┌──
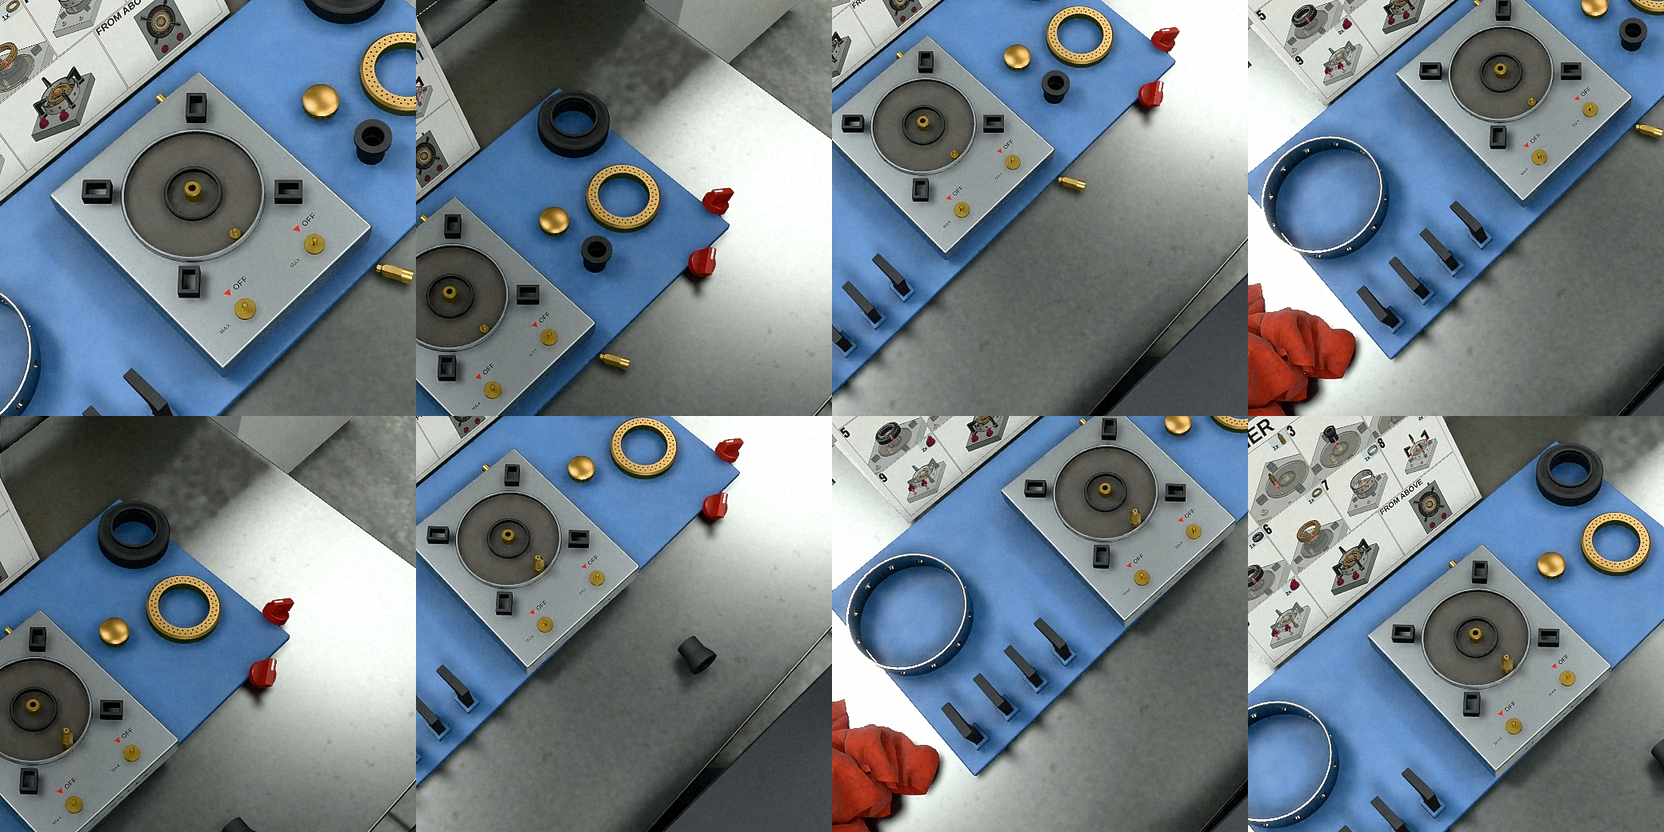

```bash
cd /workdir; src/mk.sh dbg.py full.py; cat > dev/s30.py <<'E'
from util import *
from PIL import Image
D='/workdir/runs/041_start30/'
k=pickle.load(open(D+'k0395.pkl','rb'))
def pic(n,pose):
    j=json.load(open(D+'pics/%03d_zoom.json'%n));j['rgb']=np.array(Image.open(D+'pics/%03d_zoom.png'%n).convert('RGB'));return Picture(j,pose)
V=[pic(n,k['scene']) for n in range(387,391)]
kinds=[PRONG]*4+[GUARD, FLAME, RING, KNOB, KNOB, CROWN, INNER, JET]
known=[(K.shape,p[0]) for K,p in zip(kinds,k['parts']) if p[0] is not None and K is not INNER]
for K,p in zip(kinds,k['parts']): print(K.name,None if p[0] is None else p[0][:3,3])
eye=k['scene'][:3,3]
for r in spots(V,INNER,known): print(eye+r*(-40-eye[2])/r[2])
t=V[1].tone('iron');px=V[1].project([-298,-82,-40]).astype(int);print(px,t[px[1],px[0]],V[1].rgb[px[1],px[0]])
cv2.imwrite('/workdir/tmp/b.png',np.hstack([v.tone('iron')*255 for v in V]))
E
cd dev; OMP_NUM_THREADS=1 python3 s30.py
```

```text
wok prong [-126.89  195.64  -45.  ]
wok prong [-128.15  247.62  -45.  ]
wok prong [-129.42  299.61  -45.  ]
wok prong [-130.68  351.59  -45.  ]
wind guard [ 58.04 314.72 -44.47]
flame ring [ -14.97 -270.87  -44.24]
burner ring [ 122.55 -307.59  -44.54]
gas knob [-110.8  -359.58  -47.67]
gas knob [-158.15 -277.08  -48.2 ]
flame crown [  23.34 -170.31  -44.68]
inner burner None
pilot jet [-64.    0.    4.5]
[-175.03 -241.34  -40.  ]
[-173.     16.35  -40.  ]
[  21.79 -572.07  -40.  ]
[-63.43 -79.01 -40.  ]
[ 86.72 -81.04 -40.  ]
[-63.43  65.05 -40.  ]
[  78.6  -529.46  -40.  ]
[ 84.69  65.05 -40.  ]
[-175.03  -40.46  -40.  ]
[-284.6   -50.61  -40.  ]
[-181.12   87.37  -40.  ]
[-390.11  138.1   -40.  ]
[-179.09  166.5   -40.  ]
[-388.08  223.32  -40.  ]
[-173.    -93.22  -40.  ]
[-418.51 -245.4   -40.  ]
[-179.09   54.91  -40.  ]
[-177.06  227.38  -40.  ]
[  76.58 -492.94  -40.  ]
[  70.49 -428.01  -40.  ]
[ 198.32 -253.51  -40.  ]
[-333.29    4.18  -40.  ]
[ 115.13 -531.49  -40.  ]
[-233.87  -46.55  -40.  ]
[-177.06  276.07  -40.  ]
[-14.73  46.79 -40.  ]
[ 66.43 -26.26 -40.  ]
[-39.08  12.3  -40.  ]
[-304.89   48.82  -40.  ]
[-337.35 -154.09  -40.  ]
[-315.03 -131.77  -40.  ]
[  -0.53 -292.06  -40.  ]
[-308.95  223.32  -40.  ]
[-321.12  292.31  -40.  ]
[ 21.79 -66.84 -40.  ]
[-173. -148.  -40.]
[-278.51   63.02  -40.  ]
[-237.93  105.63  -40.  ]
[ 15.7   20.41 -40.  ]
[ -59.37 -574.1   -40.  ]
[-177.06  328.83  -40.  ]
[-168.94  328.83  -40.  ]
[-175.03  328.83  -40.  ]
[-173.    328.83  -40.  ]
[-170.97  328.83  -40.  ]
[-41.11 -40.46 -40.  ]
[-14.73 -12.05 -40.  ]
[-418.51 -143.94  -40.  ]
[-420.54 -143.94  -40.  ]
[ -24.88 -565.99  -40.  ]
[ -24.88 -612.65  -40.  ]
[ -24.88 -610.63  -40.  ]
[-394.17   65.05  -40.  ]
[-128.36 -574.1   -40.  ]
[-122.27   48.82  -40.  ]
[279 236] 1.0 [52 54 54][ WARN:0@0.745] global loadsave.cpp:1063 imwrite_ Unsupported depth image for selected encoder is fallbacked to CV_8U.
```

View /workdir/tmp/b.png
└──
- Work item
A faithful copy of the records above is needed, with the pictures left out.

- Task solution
```bash
cd /workdir; src/mk.sh dbg.py full.py; cat > dev/s30.py <<'E'
from util import *
from PIL import Image
D='/workdir/runs/041_start30/'
k=pickle.load(open(D+'k0395.pkl','rb'))
def pic(n,pose):
    j=json.load(open(D+'pics/%03d_zoom.json'%n));j['rgb']=np.array(Image.open(D+'pics/%03d_zoom.png'%n).convert('RGB'));return Picture(j,pose)
V=[pic(n,k['scene']) for n in range(387,391)]
kinds=[PRONG]*4+[GUARD, FLAME, RING, KNOB, KNOB, CROWN, INNER, JET]
known=[(K.shape,p[0]) for K,p in zip(kinds,k['parts']) if p[0] is not None and K is not INNER]
for K,p in zip(kinds,k['parts']): print(K.name,None if p[0] is None else p[0][:3,3])
eye=k['scene'][:3,3]
for r in spots(V,INNER,known): print(eye+r*(-40-eye[2])/r[2])
t=V[1].tone('iron');px=V[1].project([-298,-82,-40]).astype(int);print(px,t[px[1],px[0]],V[1].rgb[px[1],px[0]])
cv2.imwrite('/workdir/tmp/b.png',np.hstack([v.tone('iron')*255 for v in V]))
E
cd dev; OMP_NUM_THREADS=1 python3 s30.py
```

```text
wok prong [-126.89  195.64  -45.  ]
wok prong [-128.15  247.62  -45.  ]
wok prong [-129.42  299.61  -45.  ]
wok prong [-130.68  351.59  -45.  ]
wind guard [ 58.04 314.72 -44.47]
flame ring [ -14.97 -270.87  -44.24]
burner ring [ 122.55 -307.59  -44.54]
gas knob [-110.8  -359.58  -47.67]
gas knob [-158.15 -277.08  -48.2 ]
flame crown [  23.34 -170.31  -44.68]
inner burner None
pilot jet [-64.    0.    4.5]
[-175.03 -241.34  -40.  ]
[-173.     16.35  -40.  ]
[  21.79 -572.07  -40.  ]
[-63.43 -79.01 -40.  ]
[ 86.72 -81.04 -40.  ]
[-63.43  65.05 -40.  ]
[  78.6  -529.46  -40.  ]
[ 84.69  65.05 -40.  ]
[-175.03  -40.46  -40.  ]
[-284.6   -50.61  -40.  ]
[-181.12   87.37  -40.  ]
[-390.11  138.1   -40.  ]
[-179.09  166.5   -40.  ]
[-388.08  223.32  -40.  ]
[-173.    -93.22  -40.  ]
[-418.51 -245.4   -40.  ]
[-179.09   54.91  -40.  ]
[-177.06  227.38  -40.  ]
[  76.58 -492.94  -40.  ]
[  70.49 -428.01  -40.  ]
[ 198.32 -253.51  -40.  ]
[-333.29    4.18  -40.  ]
[ 115.13 -531.49  -40.  ]
[-233.87  -46.55  -40.  ]
[-177.06  276.07  -40.  ]
[-14.73  46.79 -40.  ]
[ 66.43 -26.26 -40.  ]
[-39.08  12.3  -40.  ]
[-304.89   48.82  -40.  ]
[-337.35 -154.09  -40.  ]
[-315.03 -131.77  -40.  ]
[  -0.53 -292.06  -40.  ]
[-308.95  223.32  -40.  ]
[-321.12  292.31  -40.  ]
[ 21.79 -66.84 -40.  ]
[-173. -148.  -40.]
[-278.51   63.02  -40.  ]
[-237.93  105.63  -40.  ]
[ 15.7   20.41 -40.  ]
[ -59.37 -574.1   -40.  ]
[-177.06  328.83  -40.  ]
[-168.94  328.83  -40.  ]
[-175.03  328.83  -40.  ]
[-173.    328.83  -40.  ]
[-170.97  328.83  -40.  ]
[-41.11 -40.46 -40.  ]
[-14.73 -12.05 -40.  ]
[-418.51 -143.94  -40.  ]
[-420.54 -143.94  -40.  ]
[ -24.88 -565.99  -40.  ]
[ -24.88 -612.65  -40.  ]
[ -24.88 -610.63  -40.  ]
[-394.17   65.05  -40.  ]
[-128.36 -574.1   -40.  ]
[-122.27   48.82  -40.  ]
[279 236] 1.0 [52 54 54][ WARN:0@0.745] global loadsave.cpp:1063 imwrite_ Unsupported depth image for selected encoder is fallbacked to CV_8U.
```

View /workdir/tmp/b.png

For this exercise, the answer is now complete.